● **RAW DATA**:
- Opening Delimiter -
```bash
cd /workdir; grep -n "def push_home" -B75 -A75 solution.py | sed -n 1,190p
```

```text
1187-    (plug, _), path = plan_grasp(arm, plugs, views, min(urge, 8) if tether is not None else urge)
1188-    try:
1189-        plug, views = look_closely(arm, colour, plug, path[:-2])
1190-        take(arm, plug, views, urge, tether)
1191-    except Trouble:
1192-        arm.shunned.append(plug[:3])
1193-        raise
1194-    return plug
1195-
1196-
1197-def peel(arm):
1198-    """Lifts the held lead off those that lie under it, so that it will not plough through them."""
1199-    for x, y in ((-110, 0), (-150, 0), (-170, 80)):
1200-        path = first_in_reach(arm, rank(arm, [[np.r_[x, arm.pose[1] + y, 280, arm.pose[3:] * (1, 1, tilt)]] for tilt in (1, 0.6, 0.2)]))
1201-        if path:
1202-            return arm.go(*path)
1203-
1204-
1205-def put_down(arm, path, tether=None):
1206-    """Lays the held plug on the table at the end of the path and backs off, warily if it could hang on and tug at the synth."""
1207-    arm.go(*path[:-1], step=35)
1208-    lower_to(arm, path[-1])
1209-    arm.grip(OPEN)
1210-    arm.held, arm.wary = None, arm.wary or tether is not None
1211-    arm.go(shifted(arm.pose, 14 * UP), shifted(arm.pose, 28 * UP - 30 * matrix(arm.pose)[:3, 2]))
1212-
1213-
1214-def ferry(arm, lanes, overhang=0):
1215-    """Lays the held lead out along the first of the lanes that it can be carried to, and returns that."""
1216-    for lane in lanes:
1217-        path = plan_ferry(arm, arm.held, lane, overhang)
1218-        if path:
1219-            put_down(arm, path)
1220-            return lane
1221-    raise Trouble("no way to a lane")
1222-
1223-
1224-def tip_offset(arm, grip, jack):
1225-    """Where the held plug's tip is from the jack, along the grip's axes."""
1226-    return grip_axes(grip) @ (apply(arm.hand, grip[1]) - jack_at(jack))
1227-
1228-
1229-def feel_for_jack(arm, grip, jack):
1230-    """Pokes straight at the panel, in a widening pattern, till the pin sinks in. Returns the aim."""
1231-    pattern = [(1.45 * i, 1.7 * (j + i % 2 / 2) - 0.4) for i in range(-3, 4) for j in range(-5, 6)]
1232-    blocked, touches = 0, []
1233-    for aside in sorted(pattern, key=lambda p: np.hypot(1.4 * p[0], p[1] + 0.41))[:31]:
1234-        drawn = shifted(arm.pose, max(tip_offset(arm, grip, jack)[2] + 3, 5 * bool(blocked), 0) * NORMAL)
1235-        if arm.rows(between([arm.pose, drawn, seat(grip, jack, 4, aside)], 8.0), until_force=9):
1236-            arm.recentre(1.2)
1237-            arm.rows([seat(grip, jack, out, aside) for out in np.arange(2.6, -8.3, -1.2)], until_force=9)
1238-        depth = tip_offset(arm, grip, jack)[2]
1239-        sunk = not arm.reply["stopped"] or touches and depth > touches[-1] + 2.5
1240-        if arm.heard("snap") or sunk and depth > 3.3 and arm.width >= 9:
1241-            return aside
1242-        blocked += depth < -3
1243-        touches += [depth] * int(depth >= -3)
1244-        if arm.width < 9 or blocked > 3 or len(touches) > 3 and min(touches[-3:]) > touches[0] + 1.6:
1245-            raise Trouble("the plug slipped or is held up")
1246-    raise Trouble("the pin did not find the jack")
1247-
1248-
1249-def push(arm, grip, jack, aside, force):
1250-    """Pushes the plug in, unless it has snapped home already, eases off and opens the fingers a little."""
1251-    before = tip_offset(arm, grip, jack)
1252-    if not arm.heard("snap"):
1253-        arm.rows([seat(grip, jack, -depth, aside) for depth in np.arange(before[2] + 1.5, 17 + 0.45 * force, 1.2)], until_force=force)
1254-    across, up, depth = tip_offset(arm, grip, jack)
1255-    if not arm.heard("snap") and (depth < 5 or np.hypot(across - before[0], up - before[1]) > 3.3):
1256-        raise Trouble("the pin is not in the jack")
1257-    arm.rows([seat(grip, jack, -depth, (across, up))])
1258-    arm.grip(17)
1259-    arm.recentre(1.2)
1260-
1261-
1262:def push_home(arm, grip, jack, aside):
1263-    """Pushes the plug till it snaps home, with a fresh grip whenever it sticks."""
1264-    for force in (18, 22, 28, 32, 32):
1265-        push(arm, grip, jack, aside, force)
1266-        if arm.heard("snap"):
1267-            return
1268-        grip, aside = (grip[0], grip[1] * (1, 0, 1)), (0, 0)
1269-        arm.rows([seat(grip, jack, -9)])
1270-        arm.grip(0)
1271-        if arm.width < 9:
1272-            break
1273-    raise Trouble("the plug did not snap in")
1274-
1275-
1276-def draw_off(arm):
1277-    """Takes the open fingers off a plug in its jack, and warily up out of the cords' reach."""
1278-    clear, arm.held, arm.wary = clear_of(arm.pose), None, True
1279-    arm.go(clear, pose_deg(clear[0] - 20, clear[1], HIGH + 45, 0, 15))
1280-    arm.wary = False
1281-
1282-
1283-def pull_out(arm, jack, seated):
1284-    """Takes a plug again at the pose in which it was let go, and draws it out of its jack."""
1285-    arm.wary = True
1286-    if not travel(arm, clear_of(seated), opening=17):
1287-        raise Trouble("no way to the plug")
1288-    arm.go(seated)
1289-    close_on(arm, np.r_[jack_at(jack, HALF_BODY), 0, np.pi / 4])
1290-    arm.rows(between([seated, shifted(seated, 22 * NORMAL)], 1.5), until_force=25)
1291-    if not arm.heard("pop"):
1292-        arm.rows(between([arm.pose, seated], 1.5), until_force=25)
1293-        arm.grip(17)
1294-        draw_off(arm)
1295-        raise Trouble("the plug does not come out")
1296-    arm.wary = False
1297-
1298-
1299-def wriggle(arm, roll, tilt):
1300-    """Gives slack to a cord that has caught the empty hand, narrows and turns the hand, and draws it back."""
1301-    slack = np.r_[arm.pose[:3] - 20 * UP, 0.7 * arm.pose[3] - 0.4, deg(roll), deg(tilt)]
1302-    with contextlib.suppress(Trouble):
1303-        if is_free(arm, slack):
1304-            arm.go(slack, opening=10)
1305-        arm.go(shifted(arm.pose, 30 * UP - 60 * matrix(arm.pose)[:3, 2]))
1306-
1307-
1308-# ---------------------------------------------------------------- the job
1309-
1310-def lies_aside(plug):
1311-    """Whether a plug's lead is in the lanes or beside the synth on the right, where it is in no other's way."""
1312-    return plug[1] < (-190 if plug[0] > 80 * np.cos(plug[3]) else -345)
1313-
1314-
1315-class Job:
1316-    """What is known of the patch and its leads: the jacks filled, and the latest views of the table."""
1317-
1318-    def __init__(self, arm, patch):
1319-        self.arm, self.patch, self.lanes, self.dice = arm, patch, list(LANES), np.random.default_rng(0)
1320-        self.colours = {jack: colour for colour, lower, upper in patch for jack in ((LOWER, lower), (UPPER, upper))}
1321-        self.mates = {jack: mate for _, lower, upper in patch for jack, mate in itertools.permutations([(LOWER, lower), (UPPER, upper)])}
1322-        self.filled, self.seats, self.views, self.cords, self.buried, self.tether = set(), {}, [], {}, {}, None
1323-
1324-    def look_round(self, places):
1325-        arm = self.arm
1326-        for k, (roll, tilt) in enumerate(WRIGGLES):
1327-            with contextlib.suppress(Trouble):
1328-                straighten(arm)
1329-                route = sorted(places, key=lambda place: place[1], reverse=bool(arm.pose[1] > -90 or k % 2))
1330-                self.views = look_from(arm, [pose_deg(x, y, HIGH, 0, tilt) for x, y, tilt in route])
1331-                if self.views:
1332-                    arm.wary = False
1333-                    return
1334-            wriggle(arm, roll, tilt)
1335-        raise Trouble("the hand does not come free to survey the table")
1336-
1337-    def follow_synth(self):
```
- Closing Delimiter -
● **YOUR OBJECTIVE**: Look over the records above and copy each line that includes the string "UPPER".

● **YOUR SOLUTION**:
1320-        self.colours = {jack: colour for colour, lower, upper in patch for jack in ((LOWER, lower), (UPPER, upper))}
1321-        self.mates = {jack: mate for _, lower, upper in patch for jack, mate in itertools.permutations([(LOWER, lower), (UPPER, upper)])}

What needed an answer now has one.